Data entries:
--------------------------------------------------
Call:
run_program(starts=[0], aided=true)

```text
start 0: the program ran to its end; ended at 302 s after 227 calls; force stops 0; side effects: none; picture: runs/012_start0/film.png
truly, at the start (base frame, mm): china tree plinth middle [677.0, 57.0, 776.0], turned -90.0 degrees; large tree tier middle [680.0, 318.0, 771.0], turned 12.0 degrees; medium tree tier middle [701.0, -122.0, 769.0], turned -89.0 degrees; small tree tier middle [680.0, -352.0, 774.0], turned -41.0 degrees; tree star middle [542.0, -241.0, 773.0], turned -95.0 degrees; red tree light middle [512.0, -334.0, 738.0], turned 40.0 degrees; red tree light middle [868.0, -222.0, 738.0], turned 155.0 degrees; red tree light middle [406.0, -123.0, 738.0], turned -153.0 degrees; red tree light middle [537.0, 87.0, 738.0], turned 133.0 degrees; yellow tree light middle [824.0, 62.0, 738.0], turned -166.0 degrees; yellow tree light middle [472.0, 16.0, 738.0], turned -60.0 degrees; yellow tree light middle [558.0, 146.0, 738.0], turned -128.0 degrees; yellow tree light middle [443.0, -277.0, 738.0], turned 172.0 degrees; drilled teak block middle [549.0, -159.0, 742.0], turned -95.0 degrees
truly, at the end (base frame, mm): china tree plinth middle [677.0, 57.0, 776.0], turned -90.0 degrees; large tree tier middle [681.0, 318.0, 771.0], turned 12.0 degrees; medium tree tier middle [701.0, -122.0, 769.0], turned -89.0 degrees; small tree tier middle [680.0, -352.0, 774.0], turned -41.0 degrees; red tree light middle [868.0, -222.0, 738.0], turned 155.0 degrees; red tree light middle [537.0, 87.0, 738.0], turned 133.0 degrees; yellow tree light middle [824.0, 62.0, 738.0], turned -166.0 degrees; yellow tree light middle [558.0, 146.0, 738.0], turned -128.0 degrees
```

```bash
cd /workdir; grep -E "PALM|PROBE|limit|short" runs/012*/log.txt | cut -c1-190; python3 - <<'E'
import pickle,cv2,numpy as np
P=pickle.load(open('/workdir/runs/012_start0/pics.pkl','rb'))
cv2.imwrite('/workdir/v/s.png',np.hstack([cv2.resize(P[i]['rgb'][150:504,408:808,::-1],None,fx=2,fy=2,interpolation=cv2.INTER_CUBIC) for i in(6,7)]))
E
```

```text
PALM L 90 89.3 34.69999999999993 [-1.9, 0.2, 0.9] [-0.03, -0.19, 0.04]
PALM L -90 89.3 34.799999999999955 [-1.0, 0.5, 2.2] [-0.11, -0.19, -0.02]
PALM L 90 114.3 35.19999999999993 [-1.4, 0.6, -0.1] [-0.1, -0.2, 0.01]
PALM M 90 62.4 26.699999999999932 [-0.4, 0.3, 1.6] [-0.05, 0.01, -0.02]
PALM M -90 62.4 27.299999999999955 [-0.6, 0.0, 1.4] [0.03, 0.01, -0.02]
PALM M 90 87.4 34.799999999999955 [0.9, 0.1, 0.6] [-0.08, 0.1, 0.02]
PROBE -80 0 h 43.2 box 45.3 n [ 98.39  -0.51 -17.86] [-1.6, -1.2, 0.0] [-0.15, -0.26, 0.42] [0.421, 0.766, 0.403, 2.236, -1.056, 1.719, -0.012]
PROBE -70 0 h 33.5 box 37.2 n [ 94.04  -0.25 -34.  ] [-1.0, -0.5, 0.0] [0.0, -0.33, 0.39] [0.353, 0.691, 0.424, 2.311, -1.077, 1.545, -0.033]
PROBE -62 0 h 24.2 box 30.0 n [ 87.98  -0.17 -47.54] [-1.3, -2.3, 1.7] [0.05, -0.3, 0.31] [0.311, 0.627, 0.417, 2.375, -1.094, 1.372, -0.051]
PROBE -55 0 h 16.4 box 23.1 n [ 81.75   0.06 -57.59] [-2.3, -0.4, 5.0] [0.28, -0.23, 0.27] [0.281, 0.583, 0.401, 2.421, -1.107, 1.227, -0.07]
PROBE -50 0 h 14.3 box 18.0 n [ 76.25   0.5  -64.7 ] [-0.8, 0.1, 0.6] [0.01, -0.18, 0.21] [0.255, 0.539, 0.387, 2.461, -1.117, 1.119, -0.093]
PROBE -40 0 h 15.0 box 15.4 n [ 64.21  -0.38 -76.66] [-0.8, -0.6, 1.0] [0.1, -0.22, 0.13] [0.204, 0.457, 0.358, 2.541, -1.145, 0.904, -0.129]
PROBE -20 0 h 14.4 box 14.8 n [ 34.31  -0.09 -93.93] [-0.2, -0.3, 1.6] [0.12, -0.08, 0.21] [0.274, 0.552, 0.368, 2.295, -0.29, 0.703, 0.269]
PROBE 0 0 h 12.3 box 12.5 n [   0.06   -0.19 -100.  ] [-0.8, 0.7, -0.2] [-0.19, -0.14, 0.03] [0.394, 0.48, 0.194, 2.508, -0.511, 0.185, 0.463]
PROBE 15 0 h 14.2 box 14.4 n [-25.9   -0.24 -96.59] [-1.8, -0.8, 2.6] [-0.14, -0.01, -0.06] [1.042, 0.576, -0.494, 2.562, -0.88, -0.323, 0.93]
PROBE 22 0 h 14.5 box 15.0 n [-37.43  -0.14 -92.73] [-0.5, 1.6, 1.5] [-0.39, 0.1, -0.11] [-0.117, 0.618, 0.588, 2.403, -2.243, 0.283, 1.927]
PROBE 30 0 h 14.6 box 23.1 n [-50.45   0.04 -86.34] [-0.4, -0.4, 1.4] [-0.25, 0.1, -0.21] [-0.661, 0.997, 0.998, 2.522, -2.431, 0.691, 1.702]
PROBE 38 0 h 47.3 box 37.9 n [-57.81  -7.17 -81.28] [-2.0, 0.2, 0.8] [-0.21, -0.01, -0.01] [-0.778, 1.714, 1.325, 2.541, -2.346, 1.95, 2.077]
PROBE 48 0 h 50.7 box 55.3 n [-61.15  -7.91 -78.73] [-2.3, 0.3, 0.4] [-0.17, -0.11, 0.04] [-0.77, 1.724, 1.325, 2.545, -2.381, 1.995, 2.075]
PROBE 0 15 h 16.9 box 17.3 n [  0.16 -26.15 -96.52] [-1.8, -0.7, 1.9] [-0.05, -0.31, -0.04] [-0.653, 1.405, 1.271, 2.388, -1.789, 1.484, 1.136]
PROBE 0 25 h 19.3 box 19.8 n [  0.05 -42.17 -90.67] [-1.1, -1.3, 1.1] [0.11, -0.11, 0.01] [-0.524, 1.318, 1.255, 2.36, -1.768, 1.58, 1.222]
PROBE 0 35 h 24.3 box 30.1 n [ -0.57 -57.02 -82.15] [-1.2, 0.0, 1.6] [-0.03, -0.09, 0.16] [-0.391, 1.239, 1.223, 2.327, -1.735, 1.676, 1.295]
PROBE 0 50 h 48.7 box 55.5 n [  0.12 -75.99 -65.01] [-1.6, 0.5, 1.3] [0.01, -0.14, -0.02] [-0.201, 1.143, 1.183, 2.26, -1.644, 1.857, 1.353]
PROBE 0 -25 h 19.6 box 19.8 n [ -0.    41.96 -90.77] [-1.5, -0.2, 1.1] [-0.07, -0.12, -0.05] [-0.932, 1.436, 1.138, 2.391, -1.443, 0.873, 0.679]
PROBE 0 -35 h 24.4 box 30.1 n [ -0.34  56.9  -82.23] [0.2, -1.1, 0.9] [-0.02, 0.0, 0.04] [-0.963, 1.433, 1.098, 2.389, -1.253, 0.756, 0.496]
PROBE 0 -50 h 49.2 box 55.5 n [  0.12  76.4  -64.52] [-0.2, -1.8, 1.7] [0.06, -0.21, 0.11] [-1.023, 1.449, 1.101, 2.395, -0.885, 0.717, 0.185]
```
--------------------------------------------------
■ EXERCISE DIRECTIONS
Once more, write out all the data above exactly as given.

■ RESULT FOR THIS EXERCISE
Call:
run_program(starts=[0], aided=true)

```text
start 0: the program ran to its end; ended at 302 s after 227 calls; force stops 0; side effects: none; picture: runs/012_start0/film.png
truly, at the start (base frame, mm): china tree plinth middle [677.0, 57.0, 776.0], turned -90.0 degrees; large tree tier middle [680.0, 318.0, 771.0], turned 12.0 degrees; medium tree tier middle [701.0, -122.0, 769.0], turned -89.0 degrees; small tree tier middle [680.0, -352.0, 774.0], turned -41.0 degrees; tree star middle [542.0, -241.0, 773.0], turned -95.0 degrees; red tree light middle [512.0, -334.0, 738.0], turned 40.0 degrees; red tree light middle [868.0, -222.0, 738.0], turned 155.0 degrees; red tree light middle [406.0, -123.0, 738.0], turned -153.0 degrees; red tree light middle [537.0, 87.0, 738.0], turned 133.0 degrees; yellow tree light middle [824.0, 62.0, 738.0], turned -166.0 degrees; yellow tree light middle [472.0, 16.0, 738.0], turned -60.0 degrees; yellow tree light middle [558.0, 146.0, 738.0], turned -128.0 degrees; yellow tree light middle [443.0, -277.0, 738.0], turned 172.0 degrees; drilled teak block middle [549.0, -159.0, 742.0], turned -95.0 degrees
truly, at the end (base frame, mm): china tree plinth middle [677.0, 57.0, 776.0], turned -90.0 degrees; large tree tier middle [681.0, 318.0, 771.0], turned 12.0 degrees; medium tree tier middle [701.0, -122.0, 769.0], turned -89.0 degrees; small tree tier middle [680.0, -352.0, 774.0], turned -41.0 degrees; red tree light middle [868.0, -222.0, 738.0], turned 155.0 degrees; red tree light middle [537.0, 87.0, 738.0], turned 133.0 degrees; yellow tree light middle [824.0, 62.0, 738.0], turned -166.0 degrees; yellow tree light middle [558.0, 146.0, 738.0], turned -128.0 degrees
```

```bash
cd /workdir; grep -E "PALM|PROBE|limit|short" runs/012*/log.txt | cut -c1-190; python3 - <<'E'
import pickle,cv2,numpy as np
P=pickle.load(open('/workdir/runs/012_start0/pics.pkl','rb'))
cv2.imwrite('/workdir/v/s.png',np.hstack([cv2.resize(P[i]['rgb'][150:504,408:808,::-1],None,fx=2,fy=2,interpolation=cv2.INTER_CUBIC) for i in(6,7)]))
E
```

```text
PALM L 90 89.3 34.69999999999993 [-1.9, 0.2, 0.9] [-0.03, -0.19, 0.04]
PALM L -90 89.3 34.799999999999955 [-1.0, 0.5, 2.2] [-0.11, -0.19, -0.02]
PALM L 90 114.3 35.19999999999993 [-1.4, 0.6, -0.1] [-0.1, -0.2, 0.01]
PALM M 90 62.4 26.699999999999932 [-0.4, 0.3, 1.6] [-0.05, 0.01, -0.02]
PALM M -90 62.4 27.299999999999955 [-0.6, 0.0, 1.4] [0.03, 0.01, -0.02]
PALM M 90 87.4 34.799999999999955 [0.9, 0.1, 0.6] [-0.08, 0.1, 0.02]
PROBE -80 0 h 43.2 box 45.3 n [ 98.39  -0.51 -17.86] [-1.6, -1.2, 0.0] [-0.15, -0.26, 0.42] [0.421, 0.766, 0.403, 2.236, -1.056, 1.719, -0.012]
PROBE -70 0 h 33.5 box 37.2 n [ 94.04  -0.25 -34.  ] [-1.0, -0.5, 0.0] [0.0, -0.33, 0.39] [0.353, 0.691, 0.424, 2.311, -1.077, 1.545, -0.033]
PROBE -62 0 h 24.2 box 30.0 n [ 87.98  -0.17 -47.54] [-1.3, -2.3, 1.7] [0.05, -0.3, 0.31] [0.311, 0.627, 0.417, 2.375, -1.094, 1.372, -0.051]
PROBE -55 0 h 16.4 box 23.1 n [ 81.75   0.06 -57.59] [-2.3, -0.4, 5.0] [0.28, -0.23, 0.27] [0.281, 0.583, 0.401, 2.421, -1.107, 1.227, -0.07]
PROBE -50 0 h 14.3 box 18.0 n [ 76.25   0.5  -64.7 ] [-0.8, 0.1, 0.6] [0.01, -0.18, 0.21] [0.255, 0.539, 0.387, 2.461, -1.117, 1.119, -0.093]
PROBE -40 0 h 15.0 box 15.4 n [ 64.21  -0.38 -76.66] [-0.8, -0.6, 1.0] [0.1, -0.22, 0.13] [0.204, 0.457, 0.358, 2.541, -1.145, 0.904, -0.129]
PROBE -20 0 h 14.4 box 14.8 n [ 34.31  -0.09 -93.93] [-0.2, -0.3, 1.6] [0.12, -0.08, 0.21] [0.274, 0.552, 0.368, 2.295, -0.29, 0.703, 0.269]
PROBE 0 0 h 12.3 box 12.5 n [   0.06   -0.19 -100.  ] [-0.8, 0.7, -0.2] [-0.19, -0.14, 0.03] [0.394, 0.48, 0.194, 2.508, -0.511, 0.185, 0.463]
PROBE 15 0 h 14.2 box 14.4 n [-25.9   -0.24 -96.59] [-1.8, -0.8, 2.6] [-0.14, -0.01, -0.06] [1.042, 0.576, -0.494, 2.562, -0.88, -0.323, 0.93]
PROBE 22 0 h 14.5 box 15.0 n [-37.43  -0.14 -92.73] [-0.5, 1.6, 1.5] [-0.39, 0.1, -0.11] [-0.117, 0.618, 0.588, 2.403, -2.243, 0.283, 1.927]
PROBE 30 0 h 14.6 box 23.1 n [-50.45   0.04 -86.34] [-0.4, -0.4, 1.4] [-0.25, 0.1, -0.21] [-0.661, 0.997, 0.998, 2.522, -2.431, 0.691, 1.702]
PROBE 38 0 h 47.3 box 37.9 n [-57.81  -7.17 -81.28] [-2.0, 0.2, 0.8] [-0.21, -0.01, -0.01] [-0.778, 1.714, 1.325, 2.541, -2.346, 1.95, 2.077]
PROBE 48 0 h 50.7 box 55.3 n [-61.15  -7.91 -78.73] [-2.3, 0.3, 0.4] [-0.17, -0.11, 0.04] [-0.77, 1.724, 1.325, 2.545, -2.381, 1.995, 2.075]
PROBE 0 15 h 16.9 box 17.3 n [  0.16 -26.15 -96.52] [-1.8, -0.7, 1.9] [-0.05, -0.31, -0.04] [-0.653, 1.405, 1.271, 2.388, -1.789, 1.484, 1.136]
PROBE 0 25 h 19.3 box 19.8 n [  0.05 -42.17 -90.67] [-1.1, -1.3, 1.1] [0.11, -0.11, 0.01] [-0.524, 1.318, 1.255, 2.36, -1.768, 1.58, 1.222]
PROBE 0 35 h 24.3 box 30.1 n [ -0.57 -57.02 -82.15] [-1.2, 0.0, 1.6] [-0.03, -0.09, 0.16] [-0.391, 1.239, 1.223, 2.327, -1.735, 1.676, 1.295]
PROBE 0 50 h 48.7 box 55.5 n [  0.12 -75.99 -65.01] [-1.6, 0.5, 1.3] [0.01, -0.14, -0.02] [-0.201, 1.143, 1.183, 2.26, -1.644, 1.857, 1.353]
PROBE 0 -25 h 19.6 box 19.8 n [ -0.    41.96 -90.77] [-1.5, -0.2, 1.1] [-0.07, -0.12, -0.05] [-0.932, 1.436, 1.138, 2.391, -1.443, 0.873, 0.679]
PROBE 0 -35 h 24.4 box 30.1 n [ -0.34  56.9  -82.23] [0.2, -1.1, 0.9] [-0.02, 0.0, 0.04] [-0.963, 1.433, 1.098, 2.389, -1.253, 0.756, 0.496]
PROBE 0 -50 h 49.2 box 55.5 n [  0.12  76.4  -64.52] [-0.2, -1.8, 1.7] [0.06, -0.21, 0.11] [-1.023, 1.449, 1.101, 2.395, -0.885, 0.717, 0.185]
```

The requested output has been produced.